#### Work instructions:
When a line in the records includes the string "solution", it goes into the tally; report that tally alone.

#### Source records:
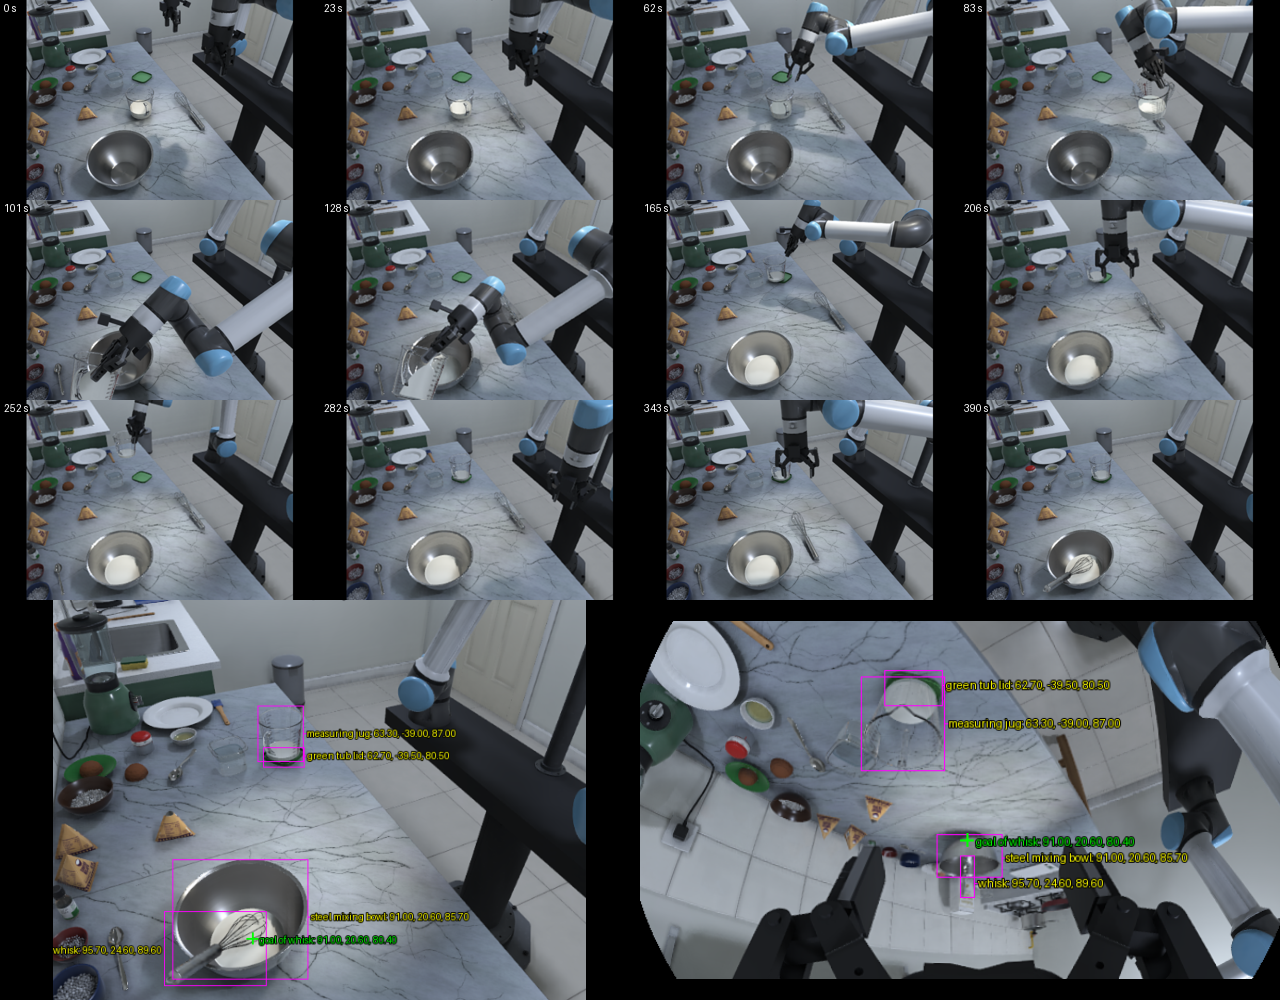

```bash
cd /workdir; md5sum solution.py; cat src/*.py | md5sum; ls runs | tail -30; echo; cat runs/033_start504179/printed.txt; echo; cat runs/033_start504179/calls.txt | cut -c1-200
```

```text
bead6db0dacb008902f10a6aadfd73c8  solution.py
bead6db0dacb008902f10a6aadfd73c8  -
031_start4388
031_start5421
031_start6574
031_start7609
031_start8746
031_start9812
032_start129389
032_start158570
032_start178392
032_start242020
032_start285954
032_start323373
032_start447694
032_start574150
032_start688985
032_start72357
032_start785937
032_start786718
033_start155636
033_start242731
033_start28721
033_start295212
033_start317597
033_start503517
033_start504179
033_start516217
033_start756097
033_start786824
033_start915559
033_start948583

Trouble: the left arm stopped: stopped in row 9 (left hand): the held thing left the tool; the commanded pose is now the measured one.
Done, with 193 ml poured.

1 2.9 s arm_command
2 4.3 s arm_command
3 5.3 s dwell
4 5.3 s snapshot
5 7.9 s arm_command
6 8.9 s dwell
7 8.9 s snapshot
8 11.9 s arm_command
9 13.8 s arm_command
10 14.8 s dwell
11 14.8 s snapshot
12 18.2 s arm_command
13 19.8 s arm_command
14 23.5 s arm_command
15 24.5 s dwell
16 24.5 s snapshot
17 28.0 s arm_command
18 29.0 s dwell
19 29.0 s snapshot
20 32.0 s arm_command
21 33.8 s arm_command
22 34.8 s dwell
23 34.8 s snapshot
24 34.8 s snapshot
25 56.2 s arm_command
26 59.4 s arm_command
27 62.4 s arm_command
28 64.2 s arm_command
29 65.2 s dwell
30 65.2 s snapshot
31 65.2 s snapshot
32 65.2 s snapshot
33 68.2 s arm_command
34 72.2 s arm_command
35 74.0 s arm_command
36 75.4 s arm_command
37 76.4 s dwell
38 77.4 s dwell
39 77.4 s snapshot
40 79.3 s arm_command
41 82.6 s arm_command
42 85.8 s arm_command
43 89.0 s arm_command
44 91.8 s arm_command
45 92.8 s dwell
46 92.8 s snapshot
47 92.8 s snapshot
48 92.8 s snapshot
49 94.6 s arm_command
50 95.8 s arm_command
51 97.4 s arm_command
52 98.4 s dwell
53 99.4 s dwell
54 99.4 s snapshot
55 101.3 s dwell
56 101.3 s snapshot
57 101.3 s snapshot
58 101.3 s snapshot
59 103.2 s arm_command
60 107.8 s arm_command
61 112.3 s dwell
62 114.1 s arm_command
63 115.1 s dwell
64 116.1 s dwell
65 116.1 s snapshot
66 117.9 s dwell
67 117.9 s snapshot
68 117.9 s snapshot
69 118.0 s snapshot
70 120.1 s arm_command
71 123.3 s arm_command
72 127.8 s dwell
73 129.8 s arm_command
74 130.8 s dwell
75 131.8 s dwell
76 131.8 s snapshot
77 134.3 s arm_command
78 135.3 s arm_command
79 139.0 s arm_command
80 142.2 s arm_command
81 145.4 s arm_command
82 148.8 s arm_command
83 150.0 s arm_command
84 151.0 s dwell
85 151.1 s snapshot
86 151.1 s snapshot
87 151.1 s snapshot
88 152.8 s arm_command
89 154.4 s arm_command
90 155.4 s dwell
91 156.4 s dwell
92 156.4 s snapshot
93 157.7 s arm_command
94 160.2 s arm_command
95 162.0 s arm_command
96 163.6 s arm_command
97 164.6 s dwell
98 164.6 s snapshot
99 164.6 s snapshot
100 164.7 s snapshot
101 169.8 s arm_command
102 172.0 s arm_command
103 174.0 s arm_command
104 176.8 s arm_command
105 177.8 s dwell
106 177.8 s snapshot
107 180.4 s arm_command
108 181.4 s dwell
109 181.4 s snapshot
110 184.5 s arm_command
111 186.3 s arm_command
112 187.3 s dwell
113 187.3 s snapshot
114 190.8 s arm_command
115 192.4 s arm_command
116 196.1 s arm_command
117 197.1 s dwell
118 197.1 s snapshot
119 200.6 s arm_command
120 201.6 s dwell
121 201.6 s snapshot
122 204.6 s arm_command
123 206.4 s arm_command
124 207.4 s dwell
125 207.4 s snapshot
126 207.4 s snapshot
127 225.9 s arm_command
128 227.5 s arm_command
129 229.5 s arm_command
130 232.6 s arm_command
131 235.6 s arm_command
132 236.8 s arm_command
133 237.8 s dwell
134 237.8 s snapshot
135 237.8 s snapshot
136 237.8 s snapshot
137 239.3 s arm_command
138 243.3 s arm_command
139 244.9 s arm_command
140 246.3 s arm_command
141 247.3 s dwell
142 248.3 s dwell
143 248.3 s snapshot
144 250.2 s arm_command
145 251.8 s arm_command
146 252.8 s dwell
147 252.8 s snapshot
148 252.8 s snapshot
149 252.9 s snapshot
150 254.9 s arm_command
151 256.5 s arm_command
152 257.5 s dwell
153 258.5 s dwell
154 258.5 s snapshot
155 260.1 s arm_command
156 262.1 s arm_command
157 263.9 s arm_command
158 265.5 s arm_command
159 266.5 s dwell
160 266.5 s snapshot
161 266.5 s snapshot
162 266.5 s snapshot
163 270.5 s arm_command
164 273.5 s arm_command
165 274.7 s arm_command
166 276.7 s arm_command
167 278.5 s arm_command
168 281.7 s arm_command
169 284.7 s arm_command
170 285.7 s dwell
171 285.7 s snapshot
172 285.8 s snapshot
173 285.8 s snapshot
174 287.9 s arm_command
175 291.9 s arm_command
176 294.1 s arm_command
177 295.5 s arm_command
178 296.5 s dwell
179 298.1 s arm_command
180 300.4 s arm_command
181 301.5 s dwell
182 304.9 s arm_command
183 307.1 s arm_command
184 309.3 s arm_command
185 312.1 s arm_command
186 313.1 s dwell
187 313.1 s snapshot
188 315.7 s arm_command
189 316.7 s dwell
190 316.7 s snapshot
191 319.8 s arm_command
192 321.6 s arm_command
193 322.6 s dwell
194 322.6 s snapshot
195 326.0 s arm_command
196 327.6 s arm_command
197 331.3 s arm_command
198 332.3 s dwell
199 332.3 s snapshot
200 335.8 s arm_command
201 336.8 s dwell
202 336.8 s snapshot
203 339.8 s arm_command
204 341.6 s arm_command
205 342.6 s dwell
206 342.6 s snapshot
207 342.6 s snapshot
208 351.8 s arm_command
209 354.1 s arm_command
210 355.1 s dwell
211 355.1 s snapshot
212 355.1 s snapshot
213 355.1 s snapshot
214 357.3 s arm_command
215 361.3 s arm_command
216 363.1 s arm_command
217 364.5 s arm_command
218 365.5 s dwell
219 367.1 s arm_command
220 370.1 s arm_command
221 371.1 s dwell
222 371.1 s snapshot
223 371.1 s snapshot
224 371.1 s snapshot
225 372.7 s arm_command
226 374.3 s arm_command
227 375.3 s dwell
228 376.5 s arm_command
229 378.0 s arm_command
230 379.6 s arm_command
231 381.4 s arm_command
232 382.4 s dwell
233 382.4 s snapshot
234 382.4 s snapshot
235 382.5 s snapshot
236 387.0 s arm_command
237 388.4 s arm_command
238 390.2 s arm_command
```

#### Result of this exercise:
2